Она убрала руку с колыбели. Ребенок брыкался в пеленках. Каждый раз, глядя на него, она со странной и горькой радостью отмечала, что он не унаследовал красоты Ральднора.
Внезапно во внутреннем дворике поднялся какой-то шум. Лики услышала топот бегущих ног и голоса, зовущие Катаоса. В приступе мгновенного ужаса она вообразила вражескую армию, стоящую у ворот, но спокойствие Корамвиса подсказало ей, что происходящее, что бы это ни было, касается лишь этого дома.
Она подошла к длинному окну и выглянула вниз. Центр вымощенного белыми и черными плитами четырехугольного двора занимал необычный фонтан. Вода и брызги были выточены из ограненного хрусталя, в который были вставлены лилии из слоновой кости. Вне всякого сомнения, подобный обман был совершенно в духе Катаоса. Иногда птицы подлетали к поверхности и пытались пить, щелкая когтями по мертвым цветам.
У фонтана стояли два стража в желтой форме Катаоса, а между ними жался тощий скелетообразный человечек с лицом и шеей, покрытыми язвами. У него были желтые волосы степняка.

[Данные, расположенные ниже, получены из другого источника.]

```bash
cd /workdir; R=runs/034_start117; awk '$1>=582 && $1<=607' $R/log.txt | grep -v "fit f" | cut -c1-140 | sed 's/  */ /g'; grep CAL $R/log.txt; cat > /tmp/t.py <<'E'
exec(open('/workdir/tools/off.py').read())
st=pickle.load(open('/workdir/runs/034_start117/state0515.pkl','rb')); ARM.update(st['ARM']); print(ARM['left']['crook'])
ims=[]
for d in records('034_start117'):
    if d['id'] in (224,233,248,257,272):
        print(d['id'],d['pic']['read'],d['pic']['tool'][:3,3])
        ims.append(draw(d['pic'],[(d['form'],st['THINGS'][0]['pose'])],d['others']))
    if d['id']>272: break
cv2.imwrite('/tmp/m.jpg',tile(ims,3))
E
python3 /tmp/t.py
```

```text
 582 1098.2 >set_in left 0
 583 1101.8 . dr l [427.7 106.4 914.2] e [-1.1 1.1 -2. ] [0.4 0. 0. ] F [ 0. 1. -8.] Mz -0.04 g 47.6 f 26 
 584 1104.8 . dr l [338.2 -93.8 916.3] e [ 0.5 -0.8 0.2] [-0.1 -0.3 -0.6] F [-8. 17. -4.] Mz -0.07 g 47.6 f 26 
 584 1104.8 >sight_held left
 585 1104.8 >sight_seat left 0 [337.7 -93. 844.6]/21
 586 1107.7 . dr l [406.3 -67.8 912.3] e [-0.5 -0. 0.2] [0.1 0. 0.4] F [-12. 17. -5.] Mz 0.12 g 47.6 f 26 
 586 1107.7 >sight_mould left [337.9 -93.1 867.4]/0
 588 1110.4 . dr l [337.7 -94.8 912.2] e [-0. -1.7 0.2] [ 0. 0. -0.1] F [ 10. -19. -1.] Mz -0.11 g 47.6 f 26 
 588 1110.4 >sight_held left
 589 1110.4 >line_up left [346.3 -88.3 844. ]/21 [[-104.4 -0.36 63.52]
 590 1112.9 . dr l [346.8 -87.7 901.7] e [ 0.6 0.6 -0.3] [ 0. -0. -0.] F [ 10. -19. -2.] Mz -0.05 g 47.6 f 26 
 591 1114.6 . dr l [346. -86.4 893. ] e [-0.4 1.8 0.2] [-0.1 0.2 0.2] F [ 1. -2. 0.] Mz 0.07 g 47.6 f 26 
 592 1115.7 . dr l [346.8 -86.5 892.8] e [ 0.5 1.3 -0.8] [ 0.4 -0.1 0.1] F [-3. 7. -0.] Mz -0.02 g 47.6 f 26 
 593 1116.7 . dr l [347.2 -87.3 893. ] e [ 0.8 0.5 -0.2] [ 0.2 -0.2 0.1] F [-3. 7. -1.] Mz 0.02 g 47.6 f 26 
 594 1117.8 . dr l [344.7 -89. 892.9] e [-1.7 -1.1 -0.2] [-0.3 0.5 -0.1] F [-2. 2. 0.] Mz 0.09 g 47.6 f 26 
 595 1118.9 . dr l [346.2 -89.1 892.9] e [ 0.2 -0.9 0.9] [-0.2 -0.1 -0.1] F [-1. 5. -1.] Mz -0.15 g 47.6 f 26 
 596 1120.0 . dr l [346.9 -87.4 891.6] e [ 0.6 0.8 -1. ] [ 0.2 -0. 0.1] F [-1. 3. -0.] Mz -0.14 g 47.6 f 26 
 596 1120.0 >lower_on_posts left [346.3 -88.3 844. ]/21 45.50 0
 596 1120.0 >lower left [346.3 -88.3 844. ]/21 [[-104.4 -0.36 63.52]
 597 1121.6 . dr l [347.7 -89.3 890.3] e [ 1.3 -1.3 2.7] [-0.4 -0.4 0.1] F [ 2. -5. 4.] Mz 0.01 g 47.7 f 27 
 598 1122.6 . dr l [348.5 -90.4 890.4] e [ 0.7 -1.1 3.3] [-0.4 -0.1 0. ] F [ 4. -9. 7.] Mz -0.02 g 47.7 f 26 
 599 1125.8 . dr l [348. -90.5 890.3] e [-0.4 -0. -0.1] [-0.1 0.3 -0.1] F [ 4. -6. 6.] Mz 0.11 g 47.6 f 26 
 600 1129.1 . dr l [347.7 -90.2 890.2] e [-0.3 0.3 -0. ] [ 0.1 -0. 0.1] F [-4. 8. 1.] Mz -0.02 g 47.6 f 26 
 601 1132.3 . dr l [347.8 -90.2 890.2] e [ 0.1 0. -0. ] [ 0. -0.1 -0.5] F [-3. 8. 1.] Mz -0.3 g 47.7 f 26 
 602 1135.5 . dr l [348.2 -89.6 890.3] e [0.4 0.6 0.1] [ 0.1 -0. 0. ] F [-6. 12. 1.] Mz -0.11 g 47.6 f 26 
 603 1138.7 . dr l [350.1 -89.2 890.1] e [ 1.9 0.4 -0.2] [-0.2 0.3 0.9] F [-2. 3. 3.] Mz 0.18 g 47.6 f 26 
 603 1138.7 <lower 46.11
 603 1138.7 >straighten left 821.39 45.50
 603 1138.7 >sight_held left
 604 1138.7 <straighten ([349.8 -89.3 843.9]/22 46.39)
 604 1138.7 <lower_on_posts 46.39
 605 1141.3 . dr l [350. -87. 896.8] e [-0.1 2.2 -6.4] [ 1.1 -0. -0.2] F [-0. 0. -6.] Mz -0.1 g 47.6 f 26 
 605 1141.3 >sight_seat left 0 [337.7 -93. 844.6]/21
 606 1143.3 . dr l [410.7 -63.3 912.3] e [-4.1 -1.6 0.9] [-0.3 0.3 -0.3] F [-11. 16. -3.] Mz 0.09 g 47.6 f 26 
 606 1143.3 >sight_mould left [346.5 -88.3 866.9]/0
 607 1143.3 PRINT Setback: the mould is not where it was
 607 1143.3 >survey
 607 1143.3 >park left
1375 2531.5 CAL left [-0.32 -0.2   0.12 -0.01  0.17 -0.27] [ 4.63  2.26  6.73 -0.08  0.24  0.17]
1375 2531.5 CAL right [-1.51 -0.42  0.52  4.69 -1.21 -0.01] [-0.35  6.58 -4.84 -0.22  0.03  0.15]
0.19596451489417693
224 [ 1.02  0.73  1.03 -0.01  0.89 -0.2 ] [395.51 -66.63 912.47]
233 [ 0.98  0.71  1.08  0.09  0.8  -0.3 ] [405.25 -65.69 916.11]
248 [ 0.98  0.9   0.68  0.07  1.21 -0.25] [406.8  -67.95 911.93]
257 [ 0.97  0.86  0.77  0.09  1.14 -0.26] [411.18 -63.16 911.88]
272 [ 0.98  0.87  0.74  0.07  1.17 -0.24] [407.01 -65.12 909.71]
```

У Лики все поплыло перед глазами, и она ухватилась за подоконник, чтобы не упасть. Такое воздействие на нее оказал не человечек внизу, а образ другого человека, внезапно возникший у нее в мозгу.
Через секунду на пороге двери, ведущей во двор, появился Катаос. Он был абсолютно спокоен, и происходящее не слишком его интересовало. Она и не ожидала ничего другого.